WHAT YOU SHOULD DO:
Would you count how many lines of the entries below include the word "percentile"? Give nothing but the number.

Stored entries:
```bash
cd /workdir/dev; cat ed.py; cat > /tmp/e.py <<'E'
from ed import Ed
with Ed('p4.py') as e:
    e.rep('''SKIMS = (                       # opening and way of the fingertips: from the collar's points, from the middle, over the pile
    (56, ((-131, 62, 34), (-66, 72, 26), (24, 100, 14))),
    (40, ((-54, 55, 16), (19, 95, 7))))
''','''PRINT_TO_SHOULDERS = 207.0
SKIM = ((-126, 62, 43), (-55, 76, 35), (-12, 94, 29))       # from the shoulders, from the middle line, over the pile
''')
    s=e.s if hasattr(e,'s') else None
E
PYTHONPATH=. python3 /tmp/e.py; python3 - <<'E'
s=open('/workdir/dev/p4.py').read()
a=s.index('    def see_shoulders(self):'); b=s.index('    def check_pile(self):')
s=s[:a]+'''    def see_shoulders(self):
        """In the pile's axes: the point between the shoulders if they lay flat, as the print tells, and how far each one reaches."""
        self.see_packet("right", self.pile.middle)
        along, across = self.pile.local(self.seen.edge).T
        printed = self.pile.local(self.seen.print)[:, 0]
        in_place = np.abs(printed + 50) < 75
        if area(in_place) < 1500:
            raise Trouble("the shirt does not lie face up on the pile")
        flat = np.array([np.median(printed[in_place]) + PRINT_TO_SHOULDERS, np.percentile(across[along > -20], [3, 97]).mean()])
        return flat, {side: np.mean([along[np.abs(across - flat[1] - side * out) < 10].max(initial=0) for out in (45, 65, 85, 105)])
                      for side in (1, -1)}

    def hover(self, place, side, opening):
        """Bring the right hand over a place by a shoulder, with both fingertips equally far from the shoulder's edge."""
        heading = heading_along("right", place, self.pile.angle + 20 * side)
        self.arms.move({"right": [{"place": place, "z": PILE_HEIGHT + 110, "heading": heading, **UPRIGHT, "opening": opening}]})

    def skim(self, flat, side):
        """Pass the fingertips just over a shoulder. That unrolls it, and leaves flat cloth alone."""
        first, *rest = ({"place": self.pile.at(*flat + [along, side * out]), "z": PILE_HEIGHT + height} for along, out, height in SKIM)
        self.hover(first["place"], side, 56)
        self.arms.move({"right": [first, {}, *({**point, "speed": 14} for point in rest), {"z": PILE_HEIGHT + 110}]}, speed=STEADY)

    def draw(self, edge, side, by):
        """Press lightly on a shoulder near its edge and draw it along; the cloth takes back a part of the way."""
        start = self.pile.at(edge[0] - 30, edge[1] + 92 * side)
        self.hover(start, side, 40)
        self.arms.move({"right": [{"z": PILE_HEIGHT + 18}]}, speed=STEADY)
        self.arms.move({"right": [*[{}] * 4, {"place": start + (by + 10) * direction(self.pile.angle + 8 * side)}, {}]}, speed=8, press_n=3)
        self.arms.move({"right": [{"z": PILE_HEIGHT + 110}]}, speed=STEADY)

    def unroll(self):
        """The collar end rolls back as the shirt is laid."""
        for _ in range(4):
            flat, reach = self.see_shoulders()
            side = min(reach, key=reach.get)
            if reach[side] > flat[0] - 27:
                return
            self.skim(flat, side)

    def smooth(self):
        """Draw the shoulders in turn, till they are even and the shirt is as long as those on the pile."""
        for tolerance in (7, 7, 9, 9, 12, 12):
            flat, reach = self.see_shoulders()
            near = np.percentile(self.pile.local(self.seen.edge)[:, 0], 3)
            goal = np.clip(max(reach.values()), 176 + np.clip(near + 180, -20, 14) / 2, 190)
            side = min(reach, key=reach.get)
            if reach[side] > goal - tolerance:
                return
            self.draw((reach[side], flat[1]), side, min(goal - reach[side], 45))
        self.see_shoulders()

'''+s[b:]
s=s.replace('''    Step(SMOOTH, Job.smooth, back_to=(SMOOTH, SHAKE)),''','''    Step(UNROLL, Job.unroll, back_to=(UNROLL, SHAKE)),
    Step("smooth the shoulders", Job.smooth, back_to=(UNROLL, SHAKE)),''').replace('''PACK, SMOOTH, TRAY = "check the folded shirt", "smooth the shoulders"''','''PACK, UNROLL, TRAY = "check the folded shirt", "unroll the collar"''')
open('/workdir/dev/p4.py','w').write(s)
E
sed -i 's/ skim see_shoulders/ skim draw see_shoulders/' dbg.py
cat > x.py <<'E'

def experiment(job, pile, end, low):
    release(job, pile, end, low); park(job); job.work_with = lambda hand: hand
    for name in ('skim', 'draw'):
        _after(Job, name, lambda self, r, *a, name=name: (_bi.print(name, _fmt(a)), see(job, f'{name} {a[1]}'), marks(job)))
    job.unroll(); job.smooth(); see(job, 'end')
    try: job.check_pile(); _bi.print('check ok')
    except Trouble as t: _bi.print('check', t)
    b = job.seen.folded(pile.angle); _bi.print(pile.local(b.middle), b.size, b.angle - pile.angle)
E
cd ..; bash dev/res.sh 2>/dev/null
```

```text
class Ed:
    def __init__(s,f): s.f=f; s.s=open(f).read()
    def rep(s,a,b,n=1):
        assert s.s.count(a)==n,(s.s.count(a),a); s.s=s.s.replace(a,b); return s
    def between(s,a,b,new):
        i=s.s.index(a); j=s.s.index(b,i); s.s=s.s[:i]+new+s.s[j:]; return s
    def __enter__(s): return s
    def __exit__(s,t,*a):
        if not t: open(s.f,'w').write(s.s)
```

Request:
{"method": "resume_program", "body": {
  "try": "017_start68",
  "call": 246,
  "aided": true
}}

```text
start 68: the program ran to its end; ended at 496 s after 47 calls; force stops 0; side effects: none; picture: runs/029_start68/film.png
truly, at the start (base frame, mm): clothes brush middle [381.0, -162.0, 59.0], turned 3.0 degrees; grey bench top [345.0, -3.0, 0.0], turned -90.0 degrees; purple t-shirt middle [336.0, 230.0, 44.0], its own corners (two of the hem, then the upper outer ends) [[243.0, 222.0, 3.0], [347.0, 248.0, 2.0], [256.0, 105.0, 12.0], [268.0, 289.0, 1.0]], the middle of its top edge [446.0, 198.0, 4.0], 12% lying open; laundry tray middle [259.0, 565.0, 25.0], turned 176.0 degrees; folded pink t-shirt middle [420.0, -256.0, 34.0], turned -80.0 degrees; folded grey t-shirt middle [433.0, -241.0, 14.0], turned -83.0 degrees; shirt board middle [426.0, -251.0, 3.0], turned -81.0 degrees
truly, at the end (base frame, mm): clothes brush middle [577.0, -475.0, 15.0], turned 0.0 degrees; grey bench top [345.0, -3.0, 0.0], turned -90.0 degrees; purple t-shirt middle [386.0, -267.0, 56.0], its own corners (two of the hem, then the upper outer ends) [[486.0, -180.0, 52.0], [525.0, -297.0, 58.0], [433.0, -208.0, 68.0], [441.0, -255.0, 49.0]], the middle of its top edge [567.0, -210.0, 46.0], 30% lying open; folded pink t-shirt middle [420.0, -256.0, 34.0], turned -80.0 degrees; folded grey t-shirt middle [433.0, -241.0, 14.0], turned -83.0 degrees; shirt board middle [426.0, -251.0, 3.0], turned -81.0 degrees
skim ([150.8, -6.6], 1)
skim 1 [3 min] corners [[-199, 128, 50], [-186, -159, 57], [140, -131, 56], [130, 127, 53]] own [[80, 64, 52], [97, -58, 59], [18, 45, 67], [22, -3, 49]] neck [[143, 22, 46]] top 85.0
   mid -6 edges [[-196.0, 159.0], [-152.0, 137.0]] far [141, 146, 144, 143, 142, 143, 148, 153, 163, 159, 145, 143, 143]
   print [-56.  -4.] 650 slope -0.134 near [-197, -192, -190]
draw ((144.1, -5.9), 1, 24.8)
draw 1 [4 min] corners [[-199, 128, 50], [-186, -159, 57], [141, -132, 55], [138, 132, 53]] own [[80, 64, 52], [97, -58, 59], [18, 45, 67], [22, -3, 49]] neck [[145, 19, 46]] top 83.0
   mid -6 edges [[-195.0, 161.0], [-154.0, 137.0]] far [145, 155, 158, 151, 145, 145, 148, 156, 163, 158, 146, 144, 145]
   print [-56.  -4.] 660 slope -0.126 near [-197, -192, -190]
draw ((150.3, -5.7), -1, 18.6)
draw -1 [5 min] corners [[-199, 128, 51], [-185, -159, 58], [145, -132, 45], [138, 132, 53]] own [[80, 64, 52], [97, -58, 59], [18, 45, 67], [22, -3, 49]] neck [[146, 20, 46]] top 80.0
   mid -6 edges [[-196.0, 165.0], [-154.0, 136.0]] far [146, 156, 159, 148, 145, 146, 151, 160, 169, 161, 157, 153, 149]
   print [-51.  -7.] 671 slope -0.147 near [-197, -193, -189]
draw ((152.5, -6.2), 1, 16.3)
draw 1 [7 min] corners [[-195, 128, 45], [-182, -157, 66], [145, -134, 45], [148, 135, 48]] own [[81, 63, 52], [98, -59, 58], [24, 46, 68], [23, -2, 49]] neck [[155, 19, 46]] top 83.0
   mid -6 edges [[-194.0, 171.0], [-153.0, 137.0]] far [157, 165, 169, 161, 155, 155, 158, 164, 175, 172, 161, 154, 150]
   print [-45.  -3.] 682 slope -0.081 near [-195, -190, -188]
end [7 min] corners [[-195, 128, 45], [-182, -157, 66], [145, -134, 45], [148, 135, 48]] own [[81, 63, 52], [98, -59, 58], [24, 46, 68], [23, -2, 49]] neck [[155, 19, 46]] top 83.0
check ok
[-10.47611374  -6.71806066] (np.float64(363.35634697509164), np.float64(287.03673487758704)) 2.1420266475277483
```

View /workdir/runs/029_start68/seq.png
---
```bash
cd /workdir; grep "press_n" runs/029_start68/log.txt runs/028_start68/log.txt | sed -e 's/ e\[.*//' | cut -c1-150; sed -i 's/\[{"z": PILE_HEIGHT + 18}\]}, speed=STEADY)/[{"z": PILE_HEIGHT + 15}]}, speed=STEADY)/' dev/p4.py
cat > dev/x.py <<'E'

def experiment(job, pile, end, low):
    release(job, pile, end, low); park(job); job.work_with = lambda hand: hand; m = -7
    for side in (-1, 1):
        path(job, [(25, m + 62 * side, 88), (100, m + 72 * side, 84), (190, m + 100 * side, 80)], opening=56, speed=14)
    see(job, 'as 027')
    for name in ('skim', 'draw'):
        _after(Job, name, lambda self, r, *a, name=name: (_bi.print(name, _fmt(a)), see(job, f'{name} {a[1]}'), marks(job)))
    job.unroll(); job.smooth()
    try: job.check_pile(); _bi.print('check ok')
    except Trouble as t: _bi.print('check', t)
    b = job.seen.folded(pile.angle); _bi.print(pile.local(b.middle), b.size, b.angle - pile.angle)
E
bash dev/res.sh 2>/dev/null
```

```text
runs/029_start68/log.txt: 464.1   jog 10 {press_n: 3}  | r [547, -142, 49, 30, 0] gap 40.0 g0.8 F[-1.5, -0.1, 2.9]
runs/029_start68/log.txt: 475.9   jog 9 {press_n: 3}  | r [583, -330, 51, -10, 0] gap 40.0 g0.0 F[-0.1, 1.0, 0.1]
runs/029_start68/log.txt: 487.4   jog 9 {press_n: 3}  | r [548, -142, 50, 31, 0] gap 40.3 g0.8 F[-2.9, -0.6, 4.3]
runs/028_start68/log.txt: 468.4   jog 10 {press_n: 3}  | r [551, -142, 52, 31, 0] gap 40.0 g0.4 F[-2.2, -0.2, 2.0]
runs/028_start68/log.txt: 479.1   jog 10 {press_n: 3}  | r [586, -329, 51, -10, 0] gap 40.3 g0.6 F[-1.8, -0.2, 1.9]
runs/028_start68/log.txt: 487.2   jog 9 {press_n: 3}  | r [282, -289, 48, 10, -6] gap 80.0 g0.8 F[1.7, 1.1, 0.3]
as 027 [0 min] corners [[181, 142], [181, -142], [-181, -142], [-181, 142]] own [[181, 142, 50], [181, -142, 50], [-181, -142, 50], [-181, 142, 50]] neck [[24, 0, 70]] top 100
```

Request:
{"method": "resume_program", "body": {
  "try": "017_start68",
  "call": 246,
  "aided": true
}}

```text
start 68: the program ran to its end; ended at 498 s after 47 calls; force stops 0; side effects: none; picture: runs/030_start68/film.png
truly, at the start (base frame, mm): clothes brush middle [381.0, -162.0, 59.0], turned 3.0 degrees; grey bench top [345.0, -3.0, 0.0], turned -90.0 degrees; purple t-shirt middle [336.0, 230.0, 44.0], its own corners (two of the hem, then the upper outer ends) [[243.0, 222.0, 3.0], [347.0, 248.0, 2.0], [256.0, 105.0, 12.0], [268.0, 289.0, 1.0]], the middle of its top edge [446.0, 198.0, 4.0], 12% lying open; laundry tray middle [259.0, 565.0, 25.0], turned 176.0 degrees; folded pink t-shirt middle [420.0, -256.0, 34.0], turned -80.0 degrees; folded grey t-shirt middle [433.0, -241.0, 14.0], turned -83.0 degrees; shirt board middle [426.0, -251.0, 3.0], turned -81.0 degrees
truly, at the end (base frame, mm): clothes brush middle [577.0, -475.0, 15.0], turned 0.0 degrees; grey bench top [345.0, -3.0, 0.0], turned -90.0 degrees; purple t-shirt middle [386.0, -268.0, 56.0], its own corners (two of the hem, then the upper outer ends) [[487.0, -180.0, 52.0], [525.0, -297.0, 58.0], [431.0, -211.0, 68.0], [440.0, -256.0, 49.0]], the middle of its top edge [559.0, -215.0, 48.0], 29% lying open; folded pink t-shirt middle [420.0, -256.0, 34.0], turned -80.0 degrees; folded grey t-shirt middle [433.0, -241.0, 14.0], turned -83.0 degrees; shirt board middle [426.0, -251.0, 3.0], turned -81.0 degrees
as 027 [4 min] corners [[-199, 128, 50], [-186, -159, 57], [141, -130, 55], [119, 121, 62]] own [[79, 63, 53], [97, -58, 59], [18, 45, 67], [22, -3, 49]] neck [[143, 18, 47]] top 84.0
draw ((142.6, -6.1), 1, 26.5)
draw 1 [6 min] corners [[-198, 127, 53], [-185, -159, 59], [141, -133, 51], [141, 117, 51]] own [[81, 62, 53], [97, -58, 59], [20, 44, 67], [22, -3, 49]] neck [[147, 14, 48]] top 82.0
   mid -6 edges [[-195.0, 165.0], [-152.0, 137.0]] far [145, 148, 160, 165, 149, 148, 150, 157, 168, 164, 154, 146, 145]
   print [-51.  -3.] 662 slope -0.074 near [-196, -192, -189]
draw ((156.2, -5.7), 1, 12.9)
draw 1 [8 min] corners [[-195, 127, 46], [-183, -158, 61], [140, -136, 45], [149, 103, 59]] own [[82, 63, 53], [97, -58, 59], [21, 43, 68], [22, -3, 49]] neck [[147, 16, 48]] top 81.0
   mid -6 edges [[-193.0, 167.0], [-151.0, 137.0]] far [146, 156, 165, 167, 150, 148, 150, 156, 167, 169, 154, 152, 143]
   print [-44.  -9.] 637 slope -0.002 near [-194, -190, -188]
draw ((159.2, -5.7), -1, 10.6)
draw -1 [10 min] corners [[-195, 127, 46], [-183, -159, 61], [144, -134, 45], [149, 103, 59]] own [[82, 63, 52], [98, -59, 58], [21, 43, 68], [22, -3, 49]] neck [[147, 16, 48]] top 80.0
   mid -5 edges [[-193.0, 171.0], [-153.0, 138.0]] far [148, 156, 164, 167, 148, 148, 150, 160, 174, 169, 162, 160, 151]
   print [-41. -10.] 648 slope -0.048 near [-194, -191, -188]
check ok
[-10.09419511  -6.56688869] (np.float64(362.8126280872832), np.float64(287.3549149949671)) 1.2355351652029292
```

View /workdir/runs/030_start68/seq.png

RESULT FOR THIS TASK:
2